Linda was a champion and a saint; she got me hooked up with the VA for health care. My PTSD was diagnosed and treated. Years of therapy commenced and I was prescribed the appropriate mood stabilizers etc. It took a couple years, but I was eventually awarded a fifty-percent disability for PTSD- which pays the mortgage each month and that’s about it. Don’t get me wrong; not needing to worry about the house payment is huge but it’s not enough.

Things got better. Friends rallied around and helped. I began to be able to work more and more and started dealing with the wreckage of my life. In the spring of 2015 I caught fire again and was, for the first time in a very long time, feeling seriously passionate about my work. Then the shop burned down.
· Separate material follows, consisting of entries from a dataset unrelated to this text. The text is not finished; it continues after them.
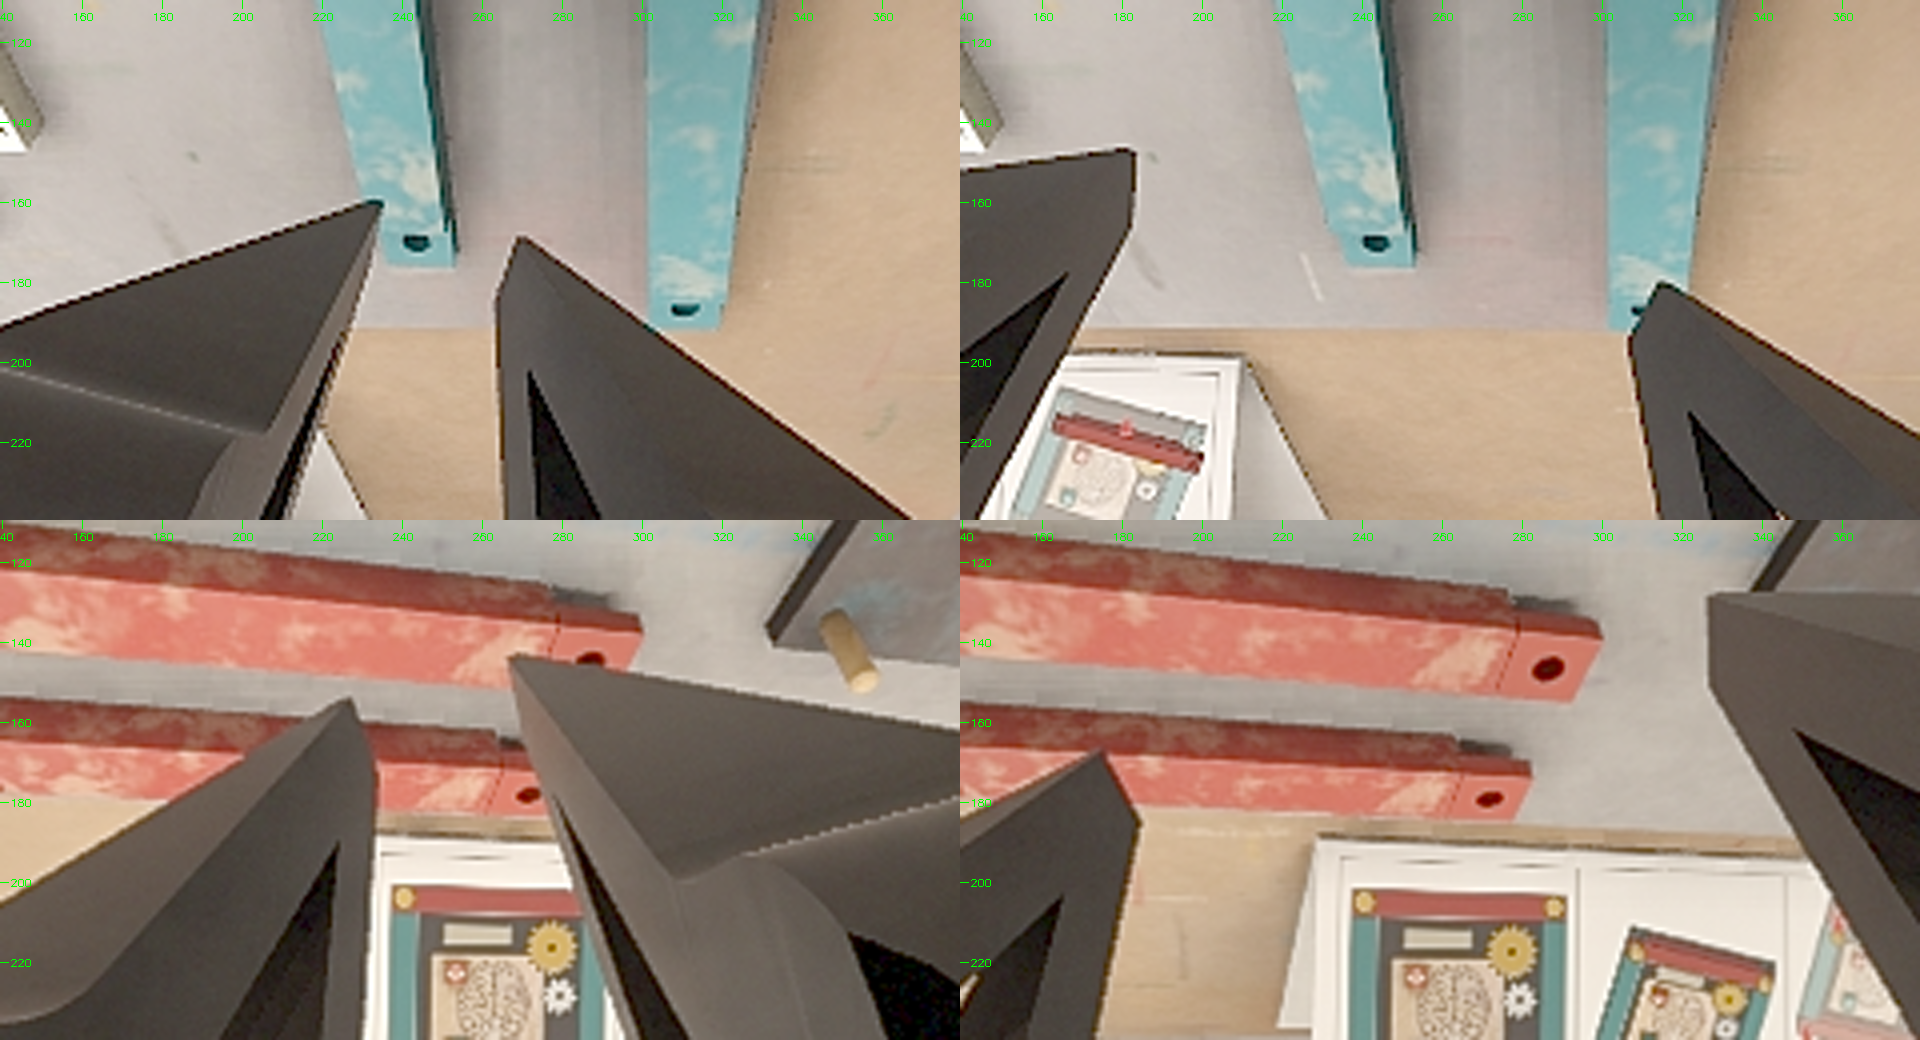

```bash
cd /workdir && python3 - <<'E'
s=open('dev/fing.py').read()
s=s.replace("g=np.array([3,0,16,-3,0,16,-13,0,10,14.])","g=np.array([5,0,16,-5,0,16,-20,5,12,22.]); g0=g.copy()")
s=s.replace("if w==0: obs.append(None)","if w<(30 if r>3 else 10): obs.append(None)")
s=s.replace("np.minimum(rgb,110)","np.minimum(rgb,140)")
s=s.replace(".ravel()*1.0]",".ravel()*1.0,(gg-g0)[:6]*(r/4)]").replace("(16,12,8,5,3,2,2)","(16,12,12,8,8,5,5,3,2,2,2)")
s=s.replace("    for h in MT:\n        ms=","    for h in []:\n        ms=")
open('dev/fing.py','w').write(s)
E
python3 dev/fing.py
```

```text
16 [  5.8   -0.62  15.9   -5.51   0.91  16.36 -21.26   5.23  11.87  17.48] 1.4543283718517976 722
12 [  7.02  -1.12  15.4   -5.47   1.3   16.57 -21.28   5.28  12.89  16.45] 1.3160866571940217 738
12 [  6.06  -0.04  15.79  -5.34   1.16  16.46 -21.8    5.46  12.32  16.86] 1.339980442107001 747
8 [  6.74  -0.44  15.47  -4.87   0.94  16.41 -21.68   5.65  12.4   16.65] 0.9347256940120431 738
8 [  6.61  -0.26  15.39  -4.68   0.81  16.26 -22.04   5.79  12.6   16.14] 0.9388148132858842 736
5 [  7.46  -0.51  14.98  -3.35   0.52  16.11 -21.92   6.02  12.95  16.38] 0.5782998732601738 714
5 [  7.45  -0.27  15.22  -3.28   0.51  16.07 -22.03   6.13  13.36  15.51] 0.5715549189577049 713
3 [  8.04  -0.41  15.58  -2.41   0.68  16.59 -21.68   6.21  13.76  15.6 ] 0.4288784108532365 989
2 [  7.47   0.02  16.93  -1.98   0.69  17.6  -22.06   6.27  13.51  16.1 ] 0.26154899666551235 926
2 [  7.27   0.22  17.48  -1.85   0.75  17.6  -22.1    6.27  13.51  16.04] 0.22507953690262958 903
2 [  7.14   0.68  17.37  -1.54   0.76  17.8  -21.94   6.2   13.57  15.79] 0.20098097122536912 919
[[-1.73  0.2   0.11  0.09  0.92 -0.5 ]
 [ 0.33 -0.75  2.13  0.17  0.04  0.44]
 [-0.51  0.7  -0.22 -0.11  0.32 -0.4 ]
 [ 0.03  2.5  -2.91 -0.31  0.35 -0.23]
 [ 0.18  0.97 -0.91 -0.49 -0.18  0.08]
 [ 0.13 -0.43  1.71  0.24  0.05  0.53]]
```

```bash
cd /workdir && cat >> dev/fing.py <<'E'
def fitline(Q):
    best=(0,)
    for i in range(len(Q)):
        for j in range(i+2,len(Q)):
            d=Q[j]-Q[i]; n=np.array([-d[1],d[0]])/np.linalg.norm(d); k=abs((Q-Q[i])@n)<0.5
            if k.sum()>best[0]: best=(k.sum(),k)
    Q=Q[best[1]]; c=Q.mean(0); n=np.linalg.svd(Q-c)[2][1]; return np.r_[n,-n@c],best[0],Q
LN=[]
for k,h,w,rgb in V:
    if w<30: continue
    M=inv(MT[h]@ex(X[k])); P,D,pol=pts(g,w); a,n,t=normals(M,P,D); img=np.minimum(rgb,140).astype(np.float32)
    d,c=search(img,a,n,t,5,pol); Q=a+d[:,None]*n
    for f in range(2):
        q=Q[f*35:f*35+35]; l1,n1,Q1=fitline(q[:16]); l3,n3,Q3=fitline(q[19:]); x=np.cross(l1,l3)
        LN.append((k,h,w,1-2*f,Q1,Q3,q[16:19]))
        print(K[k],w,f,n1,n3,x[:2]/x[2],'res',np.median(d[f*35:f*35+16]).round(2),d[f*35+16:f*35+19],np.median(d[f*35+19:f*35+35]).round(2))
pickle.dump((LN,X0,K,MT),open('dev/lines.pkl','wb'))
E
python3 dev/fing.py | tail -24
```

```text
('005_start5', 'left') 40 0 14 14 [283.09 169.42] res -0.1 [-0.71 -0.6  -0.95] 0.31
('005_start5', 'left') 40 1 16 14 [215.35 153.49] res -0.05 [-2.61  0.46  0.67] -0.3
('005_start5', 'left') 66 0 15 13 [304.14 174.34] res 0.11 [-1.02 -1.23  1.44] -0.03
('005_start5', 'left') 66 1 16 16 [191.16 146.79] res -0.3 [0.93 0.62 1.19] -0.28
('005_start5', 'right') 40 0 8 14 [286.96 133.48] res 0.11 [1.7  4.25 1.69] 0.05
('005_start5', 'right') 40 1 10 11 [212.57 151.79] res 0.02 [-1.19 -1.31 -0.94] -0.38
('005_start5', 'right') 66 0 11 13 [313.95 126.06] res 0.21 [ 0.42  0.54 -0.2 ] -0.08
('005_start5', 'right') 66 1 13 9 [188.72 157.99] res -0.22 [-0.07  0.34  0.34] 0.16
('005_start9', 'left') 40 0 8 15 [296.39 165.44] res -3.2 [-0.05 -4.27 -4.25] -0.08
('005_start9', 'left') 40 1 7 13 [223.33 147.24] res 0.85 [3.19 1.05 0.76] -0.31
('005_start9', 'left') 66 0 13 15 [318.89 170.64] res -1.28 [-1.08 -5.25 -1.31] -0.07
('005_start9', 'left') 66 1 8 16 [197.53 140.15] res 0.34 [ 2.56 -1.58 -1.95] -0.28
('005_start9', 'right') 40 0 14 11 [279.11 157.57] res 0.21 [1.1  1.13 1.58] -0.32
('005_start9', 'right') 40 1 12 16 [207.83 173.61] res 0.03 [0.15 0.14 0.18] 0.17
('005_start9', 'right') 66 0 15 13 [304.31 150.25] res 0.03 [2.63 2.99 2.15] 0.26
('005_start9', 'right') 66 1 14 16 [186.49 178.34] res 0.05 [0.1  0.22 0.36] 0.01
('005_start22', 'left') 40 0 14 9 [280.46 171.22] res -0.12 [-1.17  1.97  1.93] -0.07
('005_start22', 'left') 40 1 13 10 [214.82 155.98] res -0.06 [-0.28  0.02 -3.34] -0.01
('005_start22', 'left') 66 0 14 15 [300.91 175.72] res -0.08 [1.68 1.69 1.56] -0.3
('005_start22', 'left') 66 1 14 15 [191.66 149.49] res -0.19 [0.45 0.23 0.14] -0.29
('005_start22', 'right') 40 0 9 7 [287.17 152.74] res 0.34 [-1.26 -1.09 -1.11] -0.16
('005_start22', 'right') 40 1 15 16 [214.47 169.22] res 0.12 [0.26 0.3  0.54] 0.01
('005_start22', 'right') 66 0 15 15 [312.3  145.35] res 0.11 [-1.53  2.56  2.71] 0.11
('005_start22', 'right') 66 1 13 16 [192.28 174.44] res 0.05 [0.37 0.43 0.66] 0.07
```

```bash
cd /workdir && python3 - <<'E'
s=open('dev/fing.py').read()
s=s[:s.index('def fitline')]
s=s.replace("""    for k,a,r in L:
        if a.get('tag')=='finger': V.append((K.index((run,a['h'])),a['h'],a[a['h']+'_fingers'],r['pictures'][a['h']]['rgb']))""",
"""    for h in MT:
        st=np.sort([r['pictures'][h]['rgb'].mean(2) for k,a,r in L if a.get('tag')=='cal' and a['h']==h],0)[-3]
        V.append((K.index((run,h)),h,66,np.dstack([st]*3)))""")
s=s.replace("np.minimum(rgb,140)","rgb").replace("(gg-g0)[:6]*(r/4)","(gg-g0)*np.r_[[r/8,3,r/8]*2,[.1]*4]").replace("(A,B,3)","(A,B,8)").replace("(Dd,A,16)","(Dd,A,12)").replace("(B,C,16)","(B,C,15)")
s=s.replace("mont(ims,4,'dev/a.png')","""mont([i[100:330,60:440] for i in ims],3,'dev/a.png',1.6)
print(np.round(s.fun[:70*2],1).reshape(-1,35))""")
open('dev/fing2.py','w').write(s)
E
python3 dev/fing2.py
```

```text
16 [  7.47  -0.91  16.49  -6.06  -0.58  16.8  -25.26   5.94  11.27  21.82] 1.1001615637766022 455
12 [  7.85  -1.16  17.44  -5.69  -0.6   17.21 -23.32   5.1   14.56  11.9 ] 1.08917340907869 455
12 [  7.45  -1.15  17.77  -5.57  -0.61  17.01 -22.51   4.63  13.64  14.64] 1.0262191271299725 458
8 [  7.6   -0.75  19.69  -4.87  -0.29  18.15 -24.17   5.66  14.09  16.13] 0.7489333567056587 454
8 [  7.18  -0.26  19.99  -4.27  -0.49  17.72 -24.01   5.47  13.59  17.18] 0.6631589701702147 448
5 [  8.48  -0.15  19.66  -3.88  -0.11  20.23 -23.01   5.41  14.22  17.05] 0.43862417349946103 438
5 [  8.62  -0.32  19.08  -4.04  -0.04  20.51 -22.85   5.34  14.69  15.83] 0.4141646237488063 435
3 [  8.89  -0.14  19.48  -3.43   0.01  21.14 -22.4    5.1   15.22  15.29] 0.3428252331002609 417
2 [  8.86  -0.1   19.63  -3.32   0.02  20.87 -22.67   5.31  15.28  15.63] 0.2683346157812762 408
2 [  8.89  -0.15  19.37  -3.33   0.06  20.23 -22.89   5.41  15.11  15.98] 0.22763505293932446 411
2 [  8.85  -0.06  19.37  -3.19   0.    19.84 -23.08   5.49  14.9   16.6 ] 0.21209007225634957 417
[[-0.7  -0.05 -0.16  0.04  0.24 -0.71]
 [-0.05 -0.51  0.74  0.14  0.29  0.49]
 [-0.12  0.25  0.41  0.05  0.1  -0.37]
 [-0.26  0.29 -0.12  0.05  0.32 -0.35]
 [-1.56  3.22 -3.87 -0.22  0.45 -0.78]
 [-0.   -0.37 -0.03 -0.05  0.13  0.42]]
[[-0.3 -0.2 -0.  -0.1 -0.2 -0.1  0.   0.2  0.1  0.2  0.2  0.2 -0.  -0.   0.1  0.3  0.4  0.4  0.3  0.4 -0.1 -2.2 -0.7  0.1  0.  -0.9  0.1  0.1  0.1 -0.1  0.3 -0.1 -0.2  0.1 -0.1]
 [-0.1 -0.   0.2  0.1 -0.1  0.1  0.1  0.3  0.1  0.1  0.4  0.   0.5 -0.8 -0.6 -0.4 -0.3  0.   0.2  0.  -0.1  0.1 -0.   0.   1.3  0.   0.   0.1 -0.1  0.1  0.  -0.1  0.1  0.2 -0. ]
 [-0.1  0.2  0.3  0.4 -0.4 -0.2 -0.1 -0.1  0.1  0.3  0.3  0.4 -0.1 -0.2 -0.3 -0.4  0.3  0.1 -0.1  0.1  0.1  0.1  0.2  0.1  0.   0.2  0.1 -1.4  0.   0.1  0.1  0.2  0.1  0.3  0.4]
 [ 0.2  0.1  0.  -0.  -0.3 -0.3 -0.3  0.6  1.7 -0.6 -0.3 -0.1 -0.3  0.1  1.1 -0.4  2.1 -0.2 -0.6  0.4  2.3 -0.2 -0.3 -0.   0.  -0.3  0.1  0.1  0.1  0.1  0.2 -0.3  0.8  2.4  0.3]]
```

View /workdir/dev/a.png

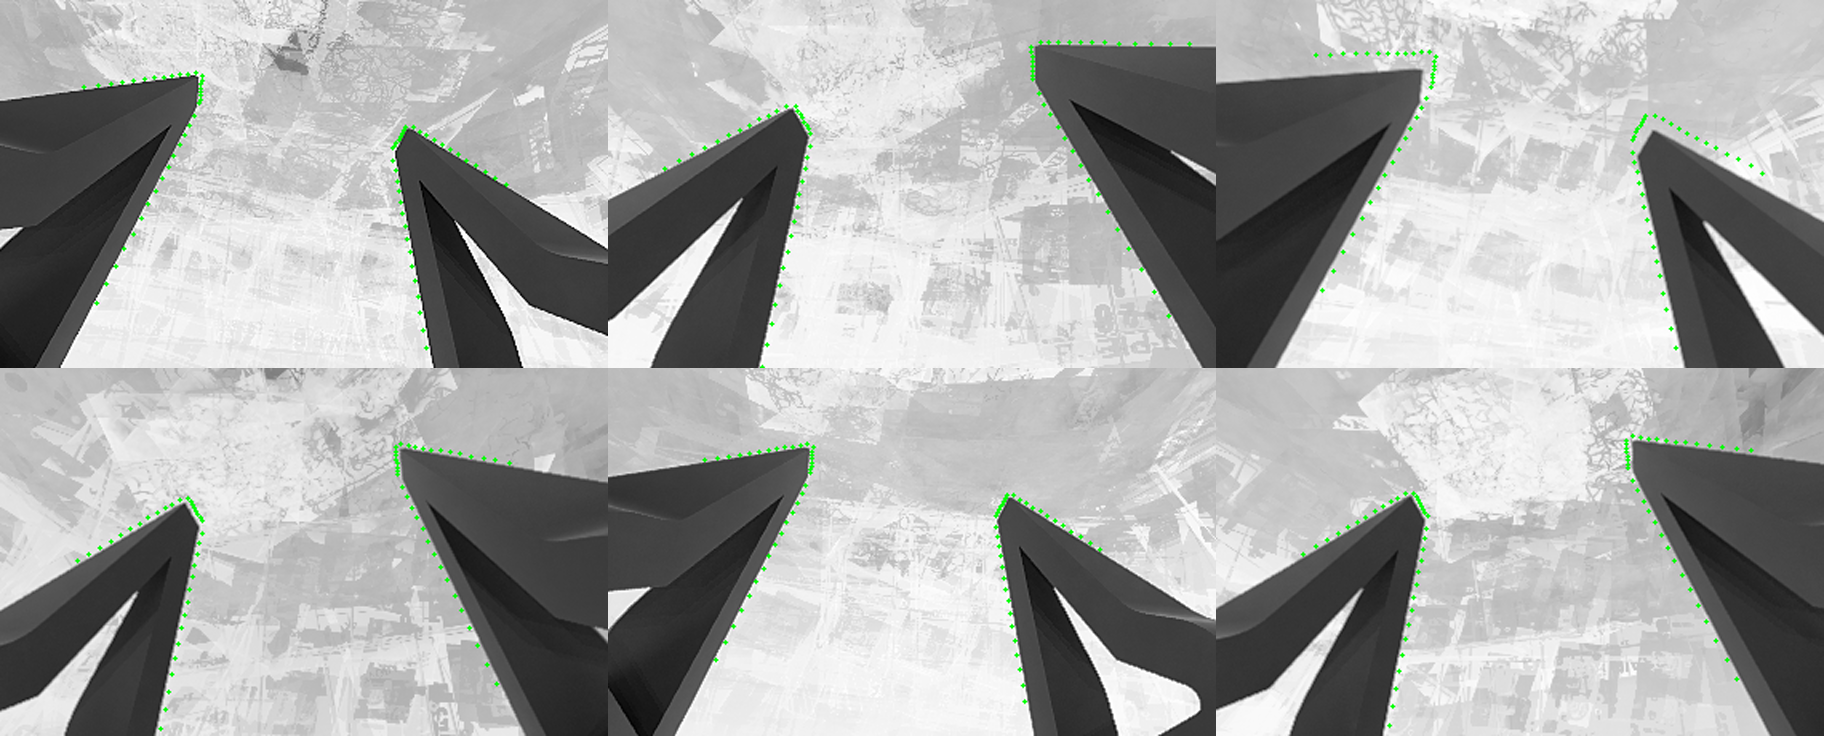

I won’t say the last seven months haven’t been a bitch, but through it all our friends and family have been there for us. Our landlord at our temporary rental actually built a garage for me to work in and I was able to generate some income. Moving back in was fraught with problems and expenses, but again our friends rallied around to help, and our insurance from Allstate has treated us very well.

Now, for the first time in many years our house is beautiful. For the first time ever we were able to design our color schemes, tiling, layout etc. to be what we really wanted; to reflect our taste instead of expediency. The house and shop are properly wired and finished, logically and entirely to code. Almost every upgrade we couldn’t afford, every improvement we never got around to, was accomplished. It’s time for a fresh start; we have the unique opportunity to design our lives to suit us, and By God I am not going to go about it half-assed. Yeah we’re still going to have to make do as best we can here or there but if it within our power to do it right it’s going get done right.

Redesigning our life means a lot of changes; Linda is going to work (tomorrow) in a job that she genuinely wants to do; it doesn’t pay well but she’ll be back to doing the work she loves and has always wanted to get back to. On top of that it is a job that will give her time to write (she’s well into her first ‘solo’ novel) and help maintain the house and pursue other interests. I’ll be working in the shop– but only on projects that genuinely speak to me. Linda is going to help make sure that I have the materials and resources I need; no more making shift and making do. I’ll also be taking time to write on the several novels that are in-progress (the backlog has gotten ridiculous,) continue my political and social commentaries and maybe do more cartooning. Squeezed in amongst these efforts we’ll be working on our hobbies; things that we never had room for before or that were never quite enough of a priority.  And housework… what for too long has seemed like a nearly futile chore has become into a pleasure in our new home.

It’s a new beginning, and a new life; one designed by us, for us that reflects what we want and how we want to live. Of course it’s not all going to go our way, but then that’s life, isn’t it?

So time to get the dogs fed, get some breakfast and get into the shop. Time to look forward and create the life we want to live.